Sebaliknya, AI belajar dari data teks statis dan tidak memiliki nuansa emosional, gestur, dan sosial yang merupakan komponen inti dari ekspresi dan pemahaman bahasa manusia.
Selain itu, anak-anak tidak "memuat terlebih dahulu" pengetahuan seperti AI tetapi membangun sistem bahasa mereka sendiri melalui coba-coba.
Misalnya, anak-anak dapat menambahkan kata-kata yang mengekspresikan suatu tindakan dalam bentuk lampau tanpa diajarkan secara formal, seperti kata "đà…rổi": "Con đã ăn cơm" (Saya sudah makan nasi). Ini adalah proses langkah demi langkah, yang terus berkembang dan menyempurnakannya seiring waktu, sebuah kemampuan yang belum dapat ditiru oleh AI.

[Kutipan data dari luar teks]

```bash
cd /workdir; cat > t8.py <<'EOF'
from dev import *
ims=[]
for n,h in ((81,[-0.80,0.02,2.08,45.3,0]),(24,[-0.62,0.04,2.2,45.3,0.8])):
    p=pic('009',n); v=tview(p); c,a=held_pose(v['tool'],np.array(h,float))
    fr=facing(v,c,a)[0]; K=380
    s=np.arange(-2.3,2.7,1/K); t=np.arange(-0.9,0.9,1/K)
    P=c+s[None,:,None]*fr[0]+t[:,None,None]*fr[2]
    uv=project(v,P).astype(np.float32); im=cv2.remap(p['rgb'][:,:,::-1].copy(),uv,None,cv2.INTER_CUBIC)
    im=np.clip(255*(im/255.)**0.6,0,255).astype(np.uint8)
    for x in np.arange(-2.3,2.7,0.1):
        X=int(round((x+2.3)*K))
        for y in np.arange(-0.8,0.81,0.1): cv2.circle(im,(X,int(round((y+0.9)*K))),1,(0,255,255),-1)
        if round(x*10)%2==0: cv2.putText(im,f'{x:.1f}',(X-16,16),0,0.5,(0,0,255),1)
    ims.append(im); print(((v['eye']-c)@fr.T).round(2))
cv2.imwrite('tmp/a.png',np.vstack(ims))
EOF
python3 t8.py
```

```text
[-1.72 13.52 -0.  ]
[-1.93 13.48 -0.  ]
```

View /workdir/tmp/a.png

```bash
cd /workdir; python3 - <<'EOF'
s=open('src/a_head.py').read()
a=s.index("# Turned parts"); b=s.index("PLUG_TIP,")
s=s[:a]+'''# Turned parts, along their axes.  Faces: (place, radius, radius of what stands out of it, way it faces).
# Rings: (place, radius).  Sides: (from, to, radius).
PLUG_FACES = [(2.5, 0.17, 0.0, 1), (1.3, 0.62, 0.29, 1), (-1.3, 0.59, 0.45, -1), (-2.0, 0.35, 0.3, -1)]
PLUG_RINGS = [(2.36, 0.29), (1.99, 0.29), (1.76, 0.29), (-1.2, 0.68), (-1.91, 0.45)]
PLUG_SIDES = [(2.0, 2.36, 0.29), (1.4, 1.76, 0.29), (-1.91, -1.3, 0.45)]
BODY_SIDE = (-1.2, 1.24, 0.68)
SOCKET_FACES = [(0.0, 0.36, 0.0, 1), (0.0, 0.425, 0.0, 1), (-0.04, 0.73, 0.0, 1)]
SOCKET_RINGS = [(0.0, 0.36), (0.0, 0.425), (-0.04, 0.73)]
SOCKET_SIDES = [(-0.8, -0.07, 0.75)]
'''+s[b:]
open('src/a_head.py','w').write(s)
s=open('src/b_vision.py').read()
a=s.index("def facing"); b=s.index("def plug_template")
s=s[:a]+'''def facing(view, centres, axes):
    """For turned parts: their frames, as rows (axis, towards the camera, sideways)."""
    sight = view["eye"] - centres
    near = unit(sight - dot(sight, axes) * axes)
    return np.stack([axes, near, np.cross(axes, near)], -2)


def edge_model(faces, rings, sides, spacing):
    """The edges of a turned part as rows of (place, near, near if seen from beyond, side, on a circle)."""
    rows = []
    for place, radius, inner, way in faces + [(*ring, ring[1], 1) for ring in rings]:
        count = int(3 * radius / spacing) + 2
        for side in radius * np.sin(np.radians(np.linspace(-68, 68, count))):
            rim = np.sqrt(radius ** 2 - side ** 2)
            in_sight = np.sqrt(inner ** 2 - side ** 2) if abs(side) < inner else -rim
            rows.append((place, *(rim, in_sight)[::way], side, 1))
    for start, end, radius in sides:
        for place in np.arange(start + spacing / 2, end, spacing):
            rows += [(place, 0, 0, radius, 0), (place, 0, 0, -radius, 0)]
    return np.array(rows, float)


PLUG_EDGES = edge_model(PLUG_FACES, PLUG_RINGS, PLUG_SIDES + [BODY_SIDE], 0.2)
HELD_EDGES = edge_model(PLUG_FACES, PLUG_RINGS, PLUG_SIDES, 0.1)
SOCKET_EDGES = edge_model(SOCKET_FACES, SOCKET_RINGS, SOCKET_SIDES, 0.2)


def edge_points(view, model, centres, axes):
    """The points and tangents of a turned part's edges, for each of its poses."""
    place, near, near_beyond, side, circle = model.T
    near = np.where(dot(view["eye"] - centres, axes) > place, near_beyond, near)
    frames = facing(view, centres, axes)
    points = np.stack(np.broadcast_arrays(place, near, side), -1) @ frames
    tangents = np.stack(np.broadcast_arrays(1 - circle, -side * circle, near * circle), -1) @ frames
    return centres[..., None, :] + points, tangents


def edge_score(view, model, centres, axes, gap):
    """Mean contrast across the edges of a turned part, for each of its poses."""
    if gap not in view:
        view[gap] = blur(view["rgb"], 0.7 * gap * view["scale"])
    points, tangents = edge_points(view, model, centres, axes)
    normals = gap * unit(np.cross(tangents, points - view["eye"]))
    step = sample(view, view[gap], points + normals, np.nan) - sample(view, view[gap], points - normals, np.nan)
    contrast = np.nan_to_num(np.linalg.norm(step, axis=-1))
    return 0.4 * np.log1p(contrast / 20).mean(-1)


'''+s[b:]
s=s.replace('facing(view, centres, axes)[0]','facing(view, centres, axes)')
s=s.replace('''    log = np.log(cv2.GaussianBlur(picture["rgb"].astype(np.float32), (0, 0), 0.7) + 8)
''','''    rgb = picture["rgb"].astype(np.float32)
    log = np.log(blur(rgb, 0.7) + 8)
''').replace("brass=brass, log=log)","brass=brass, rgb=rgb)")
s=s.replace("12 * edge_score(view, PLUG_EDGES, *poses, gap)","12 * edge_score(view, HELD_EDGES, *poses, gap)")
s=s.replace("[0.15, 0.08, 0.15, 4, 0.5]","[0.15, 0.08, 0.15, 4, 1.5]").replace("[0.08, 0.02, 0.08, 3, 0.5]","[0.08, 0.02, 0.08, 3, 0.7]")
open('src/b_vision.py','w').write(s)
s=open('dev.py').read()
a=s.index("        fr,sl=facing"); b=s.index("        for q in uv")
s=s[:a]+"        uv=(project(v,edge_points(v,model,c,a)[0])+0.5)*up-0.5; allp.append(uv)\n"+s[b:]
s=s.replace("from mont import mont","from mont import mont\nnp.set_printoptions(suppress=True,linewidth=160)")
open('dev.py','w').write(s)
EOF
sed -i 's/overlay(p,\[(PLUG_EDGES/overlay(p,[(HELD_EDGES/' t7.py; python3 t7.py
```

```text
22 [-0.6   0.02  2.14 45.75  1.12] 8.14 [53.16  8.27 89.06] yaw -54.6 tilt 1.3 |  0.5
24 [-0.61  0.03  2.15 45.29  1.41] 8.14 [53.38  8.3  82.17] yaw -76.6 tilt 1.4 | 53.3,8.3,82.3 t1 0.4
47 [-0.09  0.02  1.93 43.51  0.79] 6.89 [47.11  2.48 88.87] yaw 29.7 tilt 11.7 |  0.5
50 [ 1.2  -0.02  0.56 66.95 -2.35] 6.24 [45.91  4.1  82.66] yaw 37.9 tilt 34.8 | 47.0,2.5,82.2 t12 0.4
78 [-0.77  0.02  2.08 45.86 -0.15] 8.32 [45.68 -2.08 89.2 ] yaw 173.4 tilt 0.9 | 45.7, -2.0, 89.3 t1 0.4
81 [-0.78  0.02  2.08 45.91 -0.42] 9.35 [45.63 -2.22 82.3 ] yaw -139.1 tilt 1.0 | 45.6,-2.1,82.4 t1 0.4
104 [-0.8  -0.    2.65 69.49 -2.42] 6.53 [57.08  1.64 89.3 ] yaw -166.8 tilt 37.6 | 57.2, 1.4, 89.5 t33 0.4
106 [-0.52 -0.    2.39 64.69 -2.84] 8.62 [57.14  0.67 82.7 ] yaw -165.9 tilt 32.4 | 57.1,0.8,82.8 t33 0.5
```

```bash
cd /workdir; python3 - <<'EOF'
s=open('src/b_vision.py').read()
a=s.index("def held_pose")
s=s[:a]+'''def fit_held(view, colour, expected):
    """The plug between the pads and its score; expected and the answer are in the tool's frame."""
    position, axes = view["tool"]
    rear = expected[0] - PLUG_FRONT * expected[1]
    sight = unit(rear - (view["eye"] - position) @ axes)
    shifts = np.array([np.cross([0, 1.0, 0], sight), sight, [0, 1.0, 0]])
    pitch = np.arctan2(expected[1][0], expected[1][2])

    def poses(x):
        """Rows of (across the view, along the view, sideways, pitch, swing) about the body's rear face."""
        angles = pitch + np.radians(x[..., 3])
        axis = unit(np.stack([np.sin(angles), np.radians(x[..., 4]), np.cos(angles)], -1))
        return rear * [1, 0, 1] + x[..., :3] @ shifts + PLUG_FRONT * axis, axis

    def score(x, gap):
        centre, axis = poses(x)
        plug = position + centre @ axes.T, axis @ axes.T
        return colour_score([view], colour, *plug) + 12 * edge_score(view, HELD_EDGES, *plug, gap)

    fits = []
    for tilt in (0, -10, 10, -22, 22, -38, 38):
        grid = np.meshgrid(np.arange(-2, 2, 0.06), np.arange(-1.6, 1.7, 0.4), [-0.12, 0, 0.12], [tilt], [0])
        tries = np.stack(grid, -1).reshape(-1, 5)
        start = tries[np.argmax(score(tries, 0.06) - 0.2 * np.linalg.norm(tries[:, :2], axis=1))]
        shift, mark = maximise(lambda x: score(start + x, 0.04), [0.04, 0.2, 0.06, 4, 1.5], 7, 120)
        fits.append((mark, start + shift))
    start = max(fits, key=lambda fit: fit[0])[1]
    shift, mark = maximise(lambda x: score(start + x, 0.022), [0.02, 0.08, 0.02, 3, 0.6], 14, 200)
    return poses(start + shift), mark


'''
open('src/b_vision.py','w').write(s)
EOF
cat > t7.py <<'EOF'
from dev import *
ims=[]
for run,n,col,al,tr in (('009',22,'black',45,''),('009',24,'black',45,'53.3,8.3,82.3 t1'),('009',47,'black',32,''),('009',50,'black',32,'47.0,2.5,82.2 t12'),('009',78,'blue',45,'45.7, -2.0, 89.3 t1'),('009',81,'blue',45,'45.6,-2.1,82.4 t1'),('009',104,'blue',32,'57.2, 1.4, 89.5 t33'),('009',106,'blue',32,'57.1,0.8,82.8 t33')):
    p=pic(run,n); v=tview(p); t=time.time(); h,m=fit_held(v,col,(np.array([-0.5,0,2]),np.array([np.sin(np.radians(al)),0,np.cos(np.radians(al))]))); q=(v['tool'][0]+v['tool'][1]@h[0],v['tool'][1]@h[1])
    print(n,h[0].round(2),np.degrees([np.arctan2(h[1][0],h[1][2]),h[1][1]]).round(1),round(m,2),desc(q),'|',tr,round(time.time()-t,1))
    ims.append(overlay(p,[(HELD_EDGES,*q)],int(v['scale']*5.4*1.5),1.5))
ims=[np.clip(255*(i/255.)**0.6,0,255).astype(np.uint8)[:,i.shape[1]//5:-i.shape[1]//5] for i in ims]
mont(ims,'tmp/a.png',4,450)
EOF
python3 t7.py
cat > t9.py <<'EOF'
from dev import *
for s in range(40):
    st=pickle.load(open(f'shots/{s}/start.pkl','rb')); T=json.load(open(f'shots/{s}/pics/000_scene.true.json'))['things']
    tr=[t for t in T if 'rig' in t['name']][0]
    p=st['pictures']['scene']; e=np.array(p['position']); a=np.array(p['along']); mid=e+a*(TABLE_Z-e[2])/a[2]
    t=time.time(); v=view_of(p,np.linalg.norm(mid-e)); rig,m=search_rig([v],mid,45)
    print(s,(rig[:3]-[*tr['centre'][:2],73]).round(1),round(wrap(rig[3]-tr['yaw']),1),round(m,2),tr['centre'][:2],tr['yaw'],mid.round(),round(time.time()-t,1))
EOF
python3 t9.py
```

Penelitian baru ini tidak hanya membantu memahami perkembangan bahasa anak-anak dengan lebih baik, tetapi juga membuka pendekatan baru untuk AI. Para ilmuwan percaya bahwa agar komputer dapat mempelajari bahasa alami seperti manusia, AI perlu lebih banyak berinteraksi dengan dunia nyata, termasuk gerakan, sentuhan, observasi, dan umpan balik.
Lebih lanjut, studi ini menunjukkan bahwa pola pembelajaran bahasa anak-anak mungkin mencerminkan bagaimana manusia mengembangkan komunikasi ratusan ribu tahun yang lalu. Bahasa mungkin muncul bukan hanya untuk menyampaikan informasi, tetapi juga untuk koneksi sosial, bermain, dan pendidikan.
Teknologi penelitian baru, seperti perangkat pelacak mata, AI analisis suara, dan model otak 3D, membantu para ilmuwan memperoleh wawasan lebih mendalam tentang bagaimana anak-anak belajar dan memproses bahasa secara real time.
Seperti yang disampaikan Profesor Rowland: "Jika kita ingin AI mempelajari bahasa seperti manusia, kita perlu mendesain ulang mesin dari awal, sehingga mereka tidak hanya memproses data, tetapi juga merasakan dunia seperti anak-anak."